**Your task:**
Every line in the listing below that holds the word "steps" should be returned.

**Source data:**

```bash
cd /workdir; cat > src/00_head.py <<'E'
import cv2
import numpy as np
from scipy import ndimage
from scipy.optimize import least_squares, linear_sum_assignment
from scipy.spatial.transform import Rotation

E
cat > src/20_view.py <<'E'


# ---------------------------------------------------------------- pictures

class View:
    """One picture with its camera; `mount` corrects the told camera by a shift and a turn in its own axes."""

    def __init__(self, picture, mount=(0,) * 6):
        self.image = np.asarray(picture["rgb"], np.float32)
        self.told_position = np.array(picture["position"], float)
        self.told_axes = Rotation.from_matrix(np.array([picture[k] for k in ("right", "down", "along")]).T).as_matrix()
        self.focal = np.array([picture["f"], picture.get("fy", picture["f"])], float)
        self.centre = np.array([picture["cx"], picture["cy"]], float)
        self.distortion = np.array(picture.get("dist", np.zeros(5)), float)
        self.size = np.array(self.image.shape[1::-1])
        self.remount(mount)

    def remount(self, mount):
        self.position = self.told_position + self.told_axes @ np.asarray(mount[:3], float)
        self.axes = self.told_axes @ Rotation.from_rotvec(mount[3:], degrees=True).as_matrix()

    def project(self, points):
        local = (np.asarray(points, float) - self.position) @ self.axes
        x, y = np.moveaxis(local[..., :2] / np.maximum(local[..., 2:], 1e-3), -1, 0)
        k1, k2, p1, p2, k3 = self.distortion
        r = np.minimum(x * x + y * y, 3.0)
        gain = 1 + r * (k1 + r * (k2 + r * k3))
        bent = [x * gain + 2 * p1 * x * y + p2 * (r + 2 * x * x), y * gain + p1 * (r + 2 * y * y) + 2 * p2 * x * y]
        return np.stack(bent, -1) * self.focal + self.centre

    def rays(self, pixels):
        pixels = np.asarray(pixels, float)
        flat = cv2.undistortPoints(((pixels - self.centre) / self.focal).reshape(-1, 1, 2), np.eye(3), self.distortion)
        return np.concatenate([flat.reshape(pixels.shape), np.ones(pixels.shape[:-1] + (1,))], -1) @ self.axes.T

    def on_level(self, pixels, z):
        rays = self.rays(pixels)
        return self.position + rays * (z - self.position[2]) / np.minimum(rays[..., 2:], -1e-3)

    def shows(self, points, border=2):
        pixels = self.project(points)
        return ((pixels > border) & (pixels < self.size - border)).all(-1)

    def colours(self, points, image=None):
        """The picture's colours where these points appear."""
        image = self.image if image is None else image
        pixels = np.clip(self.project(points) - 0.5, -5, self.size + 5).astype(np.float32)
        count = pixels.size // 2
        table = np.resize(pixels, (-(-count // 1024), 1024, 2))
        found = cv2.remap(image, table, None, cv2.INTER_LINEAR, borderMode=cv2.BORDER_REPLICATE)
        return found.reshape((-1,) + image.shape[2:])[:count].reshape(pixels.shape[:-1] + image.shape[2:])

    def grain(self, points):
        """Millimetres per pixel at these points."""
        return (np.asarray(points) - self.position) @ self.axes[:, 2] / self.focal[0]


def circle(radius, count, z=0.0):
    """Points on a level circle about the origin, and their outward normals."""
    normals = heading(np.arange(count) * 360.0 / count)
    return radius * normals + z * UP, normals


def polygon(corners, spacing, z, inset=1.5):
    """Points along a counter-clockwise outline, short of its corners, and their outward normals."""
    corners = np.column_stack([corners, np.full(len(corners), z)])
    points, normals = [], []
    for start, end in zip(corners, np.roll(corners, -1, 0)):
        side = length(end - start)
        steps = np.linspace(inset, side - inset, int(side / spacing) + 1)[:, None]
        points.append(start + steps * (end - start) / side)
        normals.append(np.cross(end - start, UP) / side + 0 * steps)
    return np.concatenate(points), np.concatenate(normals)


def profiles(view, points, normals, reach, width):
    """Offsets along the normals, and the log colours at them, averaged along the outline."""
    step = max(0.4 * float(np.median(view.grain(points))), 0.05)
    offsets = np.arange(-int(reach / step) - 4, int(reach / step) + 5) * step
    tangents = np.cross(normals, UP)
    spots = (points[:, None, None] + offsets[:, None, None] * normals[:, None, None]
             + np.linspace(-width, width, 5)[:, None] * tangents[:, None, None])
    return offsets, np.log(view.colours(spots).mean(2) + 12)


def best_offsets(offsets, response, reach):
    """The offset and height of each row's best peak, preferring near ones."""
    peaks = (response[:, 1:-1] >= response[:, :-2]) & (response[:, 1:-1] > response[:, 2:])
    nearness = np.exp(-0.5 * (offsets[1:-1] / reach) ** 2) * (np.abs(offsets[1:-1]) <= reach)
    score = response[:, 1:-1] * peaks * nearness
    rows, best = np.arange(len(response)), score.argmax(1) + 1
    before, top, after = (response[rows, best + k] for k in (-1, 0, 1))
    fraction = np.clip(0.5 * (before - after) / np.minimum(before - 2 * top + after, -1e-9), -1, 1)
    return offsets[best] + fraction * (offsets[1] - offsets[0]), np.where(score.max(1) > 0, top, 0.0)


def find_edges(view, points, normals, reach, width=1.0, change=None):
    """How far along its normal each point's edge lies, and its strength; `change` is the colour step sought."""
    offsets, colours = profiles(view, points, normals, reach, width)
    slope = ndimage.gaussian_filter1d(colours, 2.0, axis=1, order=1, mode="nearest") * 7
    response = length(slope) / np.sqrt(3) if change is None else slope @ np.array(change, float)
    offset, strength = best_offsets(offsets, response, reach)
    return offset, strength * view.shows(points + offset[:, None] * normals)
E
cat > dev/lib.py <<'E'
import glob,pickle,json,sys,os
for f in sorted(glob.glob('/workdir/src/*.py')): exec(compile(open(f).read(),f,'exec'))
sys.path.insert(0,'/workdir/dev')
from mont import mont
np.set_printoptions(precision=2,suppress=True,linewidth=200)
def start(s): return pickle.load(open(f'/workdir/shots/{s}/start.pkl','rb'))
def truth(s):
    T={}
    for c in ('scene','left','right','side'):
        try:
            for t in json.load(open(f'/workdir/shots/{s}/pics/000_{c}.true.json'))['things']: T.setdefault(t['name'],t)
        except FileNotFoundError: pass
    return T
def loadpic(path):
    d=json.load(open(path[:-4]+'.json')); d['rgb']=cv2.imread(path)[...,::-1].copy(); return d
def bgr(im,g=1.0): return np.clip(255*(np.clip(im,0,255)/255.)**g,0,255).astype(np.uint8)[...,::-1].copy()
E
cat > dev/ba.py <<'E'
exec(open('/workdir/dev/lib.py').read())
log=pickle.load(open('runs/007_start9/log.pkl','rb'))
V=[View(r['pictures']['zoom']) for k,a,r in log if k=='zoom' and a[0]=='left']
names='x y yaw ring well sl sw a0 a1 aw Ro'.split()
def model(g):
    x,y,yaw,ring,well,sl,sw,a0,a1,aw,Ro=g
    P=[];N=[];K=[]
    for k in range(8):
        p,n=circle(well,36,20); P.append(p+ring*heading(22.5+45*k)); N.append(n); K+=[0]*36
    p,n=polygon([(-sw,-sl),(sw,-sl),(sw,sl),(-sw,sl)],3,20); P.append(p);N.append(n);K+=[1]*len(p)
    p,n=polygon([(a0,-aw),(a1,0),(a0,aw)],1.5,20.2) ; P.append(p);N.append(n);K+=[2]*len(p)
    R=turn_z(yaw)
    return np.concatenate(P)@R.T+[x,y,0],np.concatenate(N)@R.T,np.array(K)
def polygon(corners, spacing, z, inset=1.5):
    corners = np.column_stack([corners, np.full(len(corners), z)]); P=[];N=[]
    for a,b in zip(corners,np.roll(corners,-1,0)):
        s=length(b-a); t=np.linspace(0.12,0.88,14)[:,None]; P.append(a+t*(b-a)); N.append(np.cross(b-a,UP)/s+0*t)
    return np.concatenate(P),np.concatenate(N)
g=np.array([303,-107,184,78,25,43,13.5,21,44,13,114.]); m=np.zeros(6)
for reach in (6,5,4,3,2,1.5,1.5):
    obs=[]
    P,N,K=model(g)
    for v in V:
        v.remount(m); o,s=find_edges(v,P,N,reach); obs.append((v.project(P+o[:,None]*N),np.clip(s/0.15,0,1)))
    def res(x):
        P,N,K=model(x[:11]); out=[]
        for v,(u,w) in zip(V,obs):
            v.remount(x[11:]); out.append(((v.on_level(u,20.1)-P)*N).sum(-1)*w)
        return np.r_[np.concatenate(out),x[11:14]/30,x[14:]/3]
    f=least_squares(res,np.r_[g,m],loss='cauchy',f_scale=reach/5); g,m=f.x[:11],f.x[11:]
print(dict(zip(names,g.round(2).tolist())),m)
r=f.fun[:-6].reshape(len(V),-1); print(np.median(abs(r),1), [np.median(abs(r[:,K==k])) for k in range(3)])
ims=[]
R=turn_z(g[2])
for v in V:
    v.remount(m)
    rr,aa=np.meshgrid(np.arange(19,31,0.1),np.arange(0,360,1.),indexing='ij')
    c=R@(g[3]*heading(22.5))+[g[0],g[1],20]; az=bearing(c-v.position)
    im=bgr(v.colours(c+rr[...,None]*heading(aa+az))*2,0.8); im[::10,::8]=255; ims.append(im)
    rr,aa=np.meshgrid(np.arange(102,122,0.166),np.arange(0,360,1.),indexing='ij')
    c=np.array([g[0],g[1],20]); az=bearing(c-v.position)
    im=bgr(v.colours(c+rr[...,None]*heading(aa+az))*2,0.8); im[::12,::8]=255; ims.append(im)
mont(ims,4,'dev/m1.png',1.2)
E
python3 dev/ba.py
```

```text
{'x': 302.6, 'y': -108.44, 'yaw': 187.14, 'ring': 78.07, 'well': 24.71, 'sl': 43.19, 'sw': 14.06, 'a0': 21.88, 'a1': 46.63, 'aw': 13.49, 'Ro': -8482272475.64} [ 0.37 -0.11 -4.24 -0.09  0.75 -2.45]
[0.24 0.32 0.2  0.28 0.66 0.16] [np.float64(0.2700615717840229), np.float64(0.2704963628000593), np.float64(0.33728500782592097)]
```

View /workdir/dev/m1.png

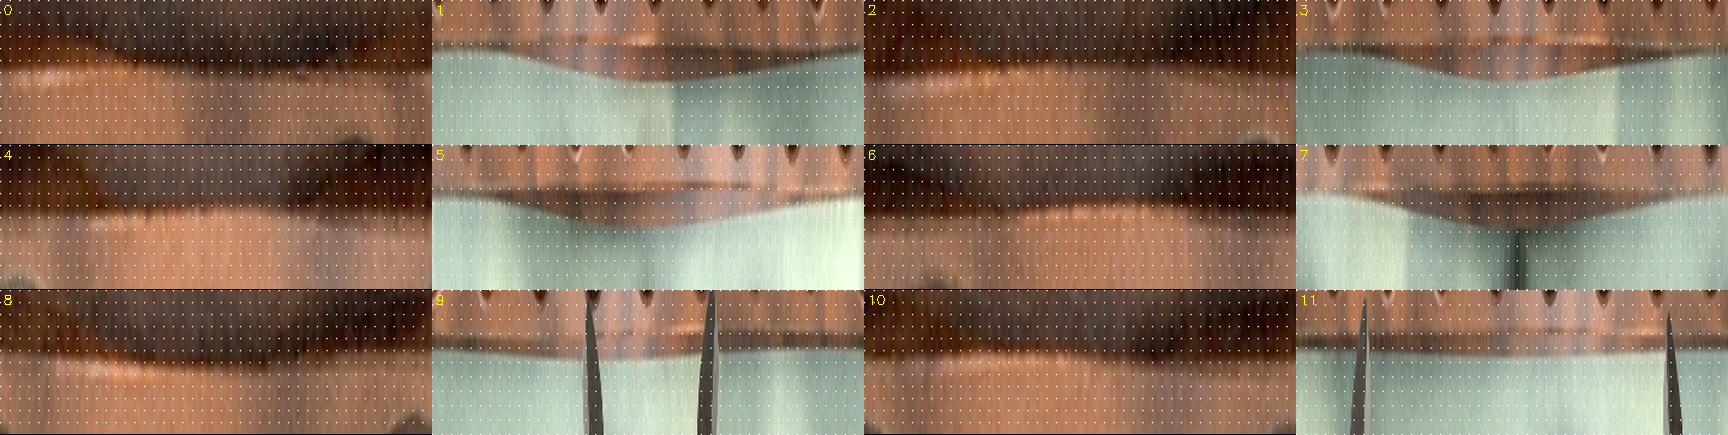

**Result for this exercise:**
        steps = np.linspace(inset, side - inset, int(side / spacing) + 1)[:, None]
        points.append(start + steps * (end - start) / side)
        normals.append(np.cross(end - start, UP) / side + 0 * steps)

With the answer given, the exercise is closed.